Invivyd Completes Enrollment in Phase 3 LIBERTY Trial for COVID-19 Antibody vs. mRNA Vaccine
Event summary
- Invivyd completed enrollment in its Phase 3 LIBERTY trial comparing VYD2311 antibody to mRNA COVID-19 vaccine.
- The trial includes 210 participants and evaluates safety, tolerability, and immune response.
- Topline data expected in Q3 2026, potentially alongside DECLARATION trial results.
- VYD2311 aims to offer an alternative to vaccines with potentially fewer side effects.

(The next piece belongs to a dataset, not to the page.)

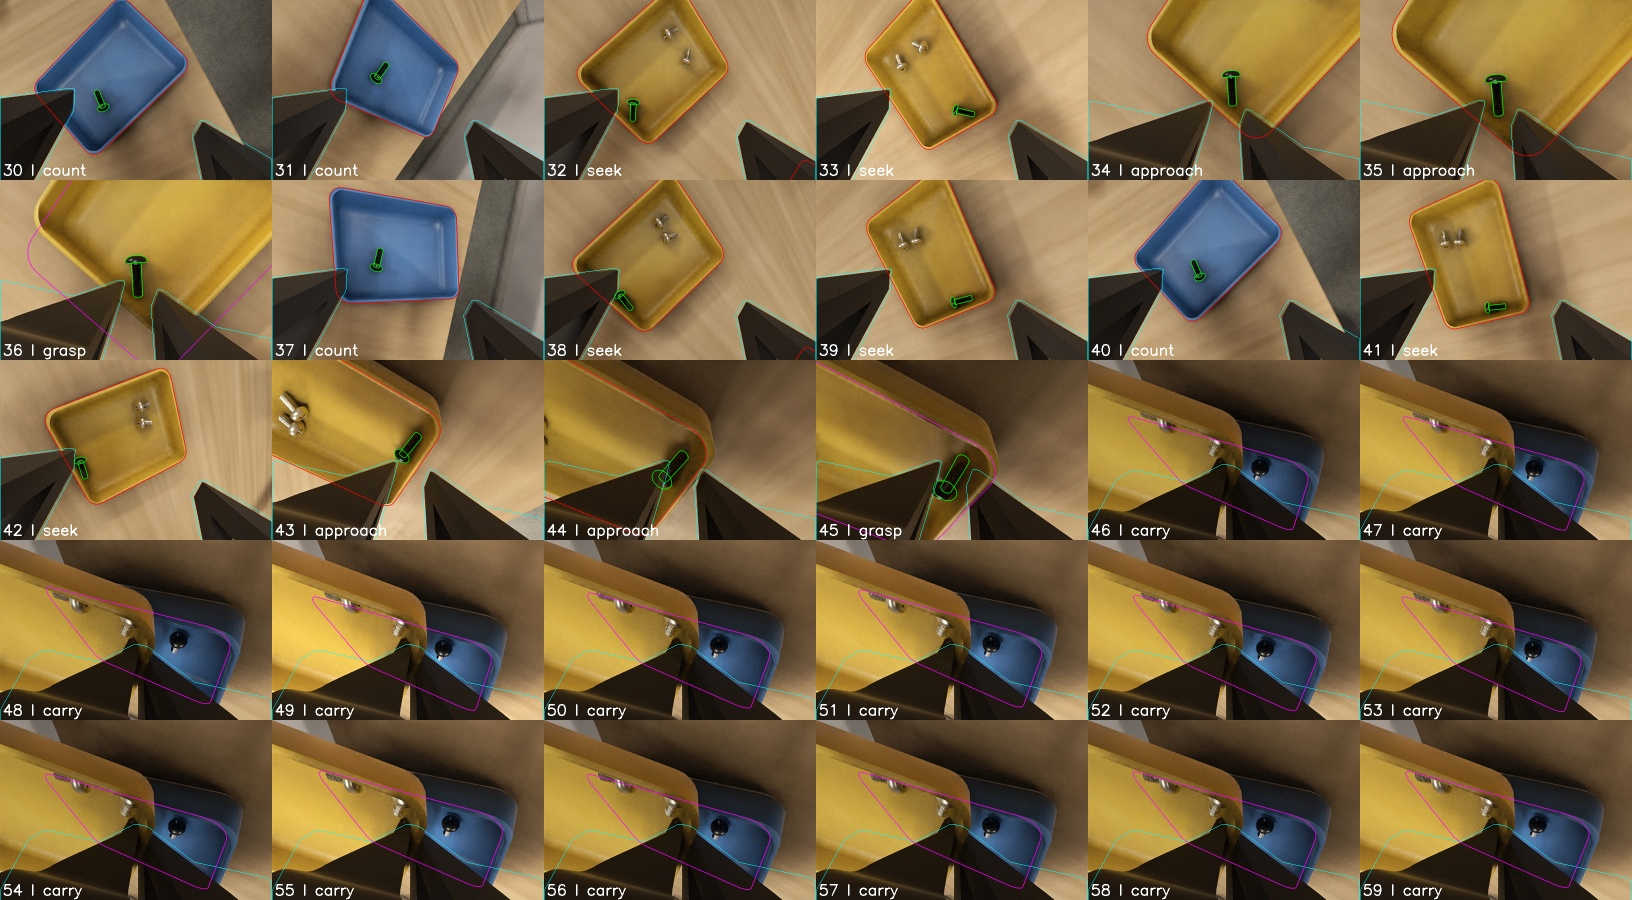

- LIBERTY is part of Invivyd’s broader REVOLUTION clinical program.
The big picture
Invivyd’s LIBERTY trial completion marks a critical step in evaluating VYD2311 as a potential alternative to mRNA COVID-19 vaccines. The trial’s direct comparison of antibody prophylaxis and vaccination could reshape preventive strategies, particularly if VYD2311 shows fewer side effects. Success in this trial would strengthen Invivyd’s position in the biopharmaceutical sector, especially as COVID-19 remains a global health concern.
What we're watching
- Clinical Efficacy
- Whether VYD2311 demonstrates superior tolerability and immune response compared to mRNA vaccines.
- Regulatory Pathway
- The pace at which Invivyd advances VYD2311 through FDA approval processes.
- Market Positioning
- How Invivyd positions VYD2311 as a preferred alternative to existing COVID-19 prevention methods.